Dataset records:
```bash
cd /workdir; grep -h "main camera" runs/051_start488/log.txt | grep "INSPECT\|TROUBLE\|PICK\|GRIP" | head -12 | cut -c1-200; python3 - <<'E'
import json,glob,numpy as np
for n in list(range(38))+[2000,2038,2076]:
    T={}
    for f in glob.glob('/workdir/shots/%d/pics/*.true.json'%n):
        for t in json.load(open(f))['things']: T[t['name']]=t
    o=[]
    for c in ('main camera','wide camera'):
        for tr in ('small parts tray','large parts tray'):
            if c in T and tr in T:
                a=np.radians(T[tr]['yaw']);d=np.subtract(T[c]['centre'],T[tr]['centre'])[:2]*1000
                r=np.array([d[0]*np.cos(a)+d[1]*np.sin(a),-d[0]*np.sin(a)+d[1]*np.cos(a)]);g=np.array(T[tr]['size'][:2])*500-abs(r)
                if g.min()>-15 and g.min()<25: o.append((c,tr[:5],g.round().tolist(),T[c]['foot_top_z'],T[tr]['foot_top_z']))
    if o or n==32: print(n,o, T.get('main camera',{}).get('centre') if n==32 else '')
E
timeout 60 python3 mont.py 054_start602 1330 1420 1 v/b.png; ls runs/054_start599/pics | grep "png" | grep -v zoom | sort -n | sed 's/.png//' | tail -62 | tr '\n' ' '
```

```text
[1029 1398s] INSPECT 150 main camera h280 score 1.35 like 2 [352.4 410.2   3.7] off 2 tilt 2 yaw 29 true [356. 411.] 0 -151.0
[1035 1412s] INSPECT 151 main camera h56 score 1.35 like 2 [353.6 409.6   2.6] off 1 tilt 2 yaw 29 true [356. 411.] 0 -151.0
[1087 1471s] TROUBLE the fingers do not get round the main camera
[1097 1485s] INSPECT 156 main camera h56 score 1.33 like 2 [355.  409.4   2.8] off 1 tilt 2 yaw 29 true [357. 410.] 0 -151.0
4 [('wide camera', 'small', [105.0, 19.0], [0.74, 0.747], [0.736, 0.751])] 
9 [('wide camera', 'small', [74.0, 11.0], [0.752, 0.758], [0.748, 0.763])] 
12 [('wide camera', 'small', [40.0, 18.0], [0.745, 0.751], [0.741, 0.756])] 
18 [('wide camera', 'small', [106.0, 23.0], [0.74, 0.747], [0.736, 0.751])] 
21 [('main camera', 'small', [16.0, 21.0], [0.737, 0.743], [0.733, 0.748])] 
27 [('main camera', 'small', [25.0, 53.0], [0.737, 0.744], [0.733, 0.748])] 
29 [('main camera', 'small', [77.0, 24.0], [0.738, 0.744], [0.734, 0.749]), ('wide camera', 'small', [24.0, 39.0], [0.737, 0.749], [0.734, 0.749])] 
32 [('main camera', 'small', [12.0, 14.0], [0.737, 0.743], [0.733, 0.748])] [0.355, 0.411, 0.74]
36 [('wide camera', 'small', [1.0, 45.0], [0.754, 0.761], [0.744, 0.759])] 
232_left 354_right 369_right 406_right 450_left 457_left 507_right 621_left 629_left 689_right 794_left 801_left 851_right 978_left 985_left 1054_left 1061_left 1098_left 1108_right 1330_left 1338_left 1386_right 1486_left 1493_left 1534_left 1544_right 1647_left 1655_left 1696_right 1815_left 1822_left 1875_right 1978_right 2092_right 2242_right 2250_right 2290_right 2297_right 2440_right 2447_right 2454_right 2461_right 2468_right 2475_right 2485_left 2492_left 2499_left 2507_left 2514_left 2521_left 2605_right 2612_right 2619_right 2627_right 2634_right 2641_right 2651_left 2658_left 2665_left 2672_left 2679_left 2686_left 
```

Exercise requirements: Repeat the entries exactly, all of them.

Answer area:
```bash
cd /workdir; grep -h "main camera" runs/051_start488/log.txt | grep "INSPECT\|TROUBLE\|PICK\|GRIP" | head -12 | cut -c1-200; python3 - <<'E'
import json,glob,numpy as np
for n in list(range(38))+[2000,2038,2076]:
    T={}
    for f in glob.glob('/workdir/shots/%d/pics/*.true.json'%n):
        for t in json.load(open(f))['things']: T[t['name']]=t
    o=[]
    for c in ('main camera','wide camera'):
        for tr in ('small parts tray','large parts tray'):
            if c in T and tr in T:
                a=np.radians(T[tr]['yaw']);d=np.subtract(T[c]['centre'],T[tr]['centre'])[:2]*1000
                r=np.array([d[0]*np.cos(a)+d[1]*np.sin(a),-d[0]*np.sin(a)+d[1]*np.cos(a)]);g=np.array(T[tr]['size'][:2])*500-abs(r)
                if g.min()>-15 and g.min()<25: o.append((c,tr[:5],g.round().tolist(),T[c]['foot_top_z'],T[tr]['foot_top_z']))
    if o or n==32: print(n,o, T.get('main camera',{}).get('centre') if n==32 else '')
E
timeout 60 python3 mont.py 054_start602 1330 1420 1 v/b.png; ls runs/054_start599/pics | grep "png" | grep -v zoom | sort -n | sed 's/.png//' | tail -62 | tr '\n' ' '
```

```text
[1029 1398s] INSPECT 150 main camera h280 score 1.35 like 2 [352.4 410.2   3.7] off 2 tilt 2 yaw 29 true [356. 411.] 0 -151.0
[1035 1412s] INSPECT 151 main camera h56 score 1.35 like 2 [353.6 409.6   2.6] off 1 tilt 2 yaw 29 true [356. 411.] 0 -151.0
[1087 1471s] TROUBLE the fingers do not get round the main camera
[1097 1485s] INSPECT 156 main camera h56 score 1.33 like 2 [355.  409.4   2.8] off 1 tilt 2 yaw 29 true [357. 410.] 0 -151.0
4 [('wide camera', 'small', [105.0, 19.0], [0.74, 0.747], [0.736, 0.751])] 
9 [('wide camera', 'small', [74.0, 11.0], [0.752, 0.758], [0.748, 0.763])] 
12 [('wide camera', 'small', [40.0, 18.0], [0.745, 0.751], [0.741, 0.756])] 
18 [('wide camera', 'small', [106.0, 23.0], [0.74, 0.747], [0.736, 0.751])] 
21 [('main camera', 'small', [16.0, 21.0], [0.737, 0.743], [0.733, 0.748])] 
27 [('main camera', 'small', [25.0, 53.0], [0.737, 0.744], [0.733, 0.748])] 
29 [('main camera', 'small', [77.0, 24.0], [0.738, 0.744], [0.734, 0.749]), ('wide camera', 'small', [24.0, 39.0], [0.737, 0.749], [0.734, 0.749])] 
32 [('main camera', 'small', [12.0, 14.0], [0.737, 0.743], [0.733, 0.748])] [0.355, 0.411, 0.74]
36 [('wide camera', 'small', [1.0, 45.0], [0.754, 0.761], [0.744, 0.759])] 
232_left 354_right 369_right 406_right 450_left 457_left 507_right 621_left 629_left 689_right 794_left 801_left 851_right 978_left 985_left 1054_left 1061_left 1098_left 1108_right 1330_left 1338_left 1386_right 1486_left 1493_left 1534_left 1544_right 1647_left 1655_left 1696_right 1815_left 1822_left 1875_right 1978_right 2092_right 2242_right 2250_right 2290_right 2297_right 2440_right 2447_right 2454_right 2461_right 2468_right 2475_right 2485_left 2492_left 2499_left 2507_left 2514_left 2521_left 2605_right 2612_right 2619_right 2627_right 2634_right 2641_right 2651_left 2658_left 2665_left 2672_left 2679_left 2686_left 
```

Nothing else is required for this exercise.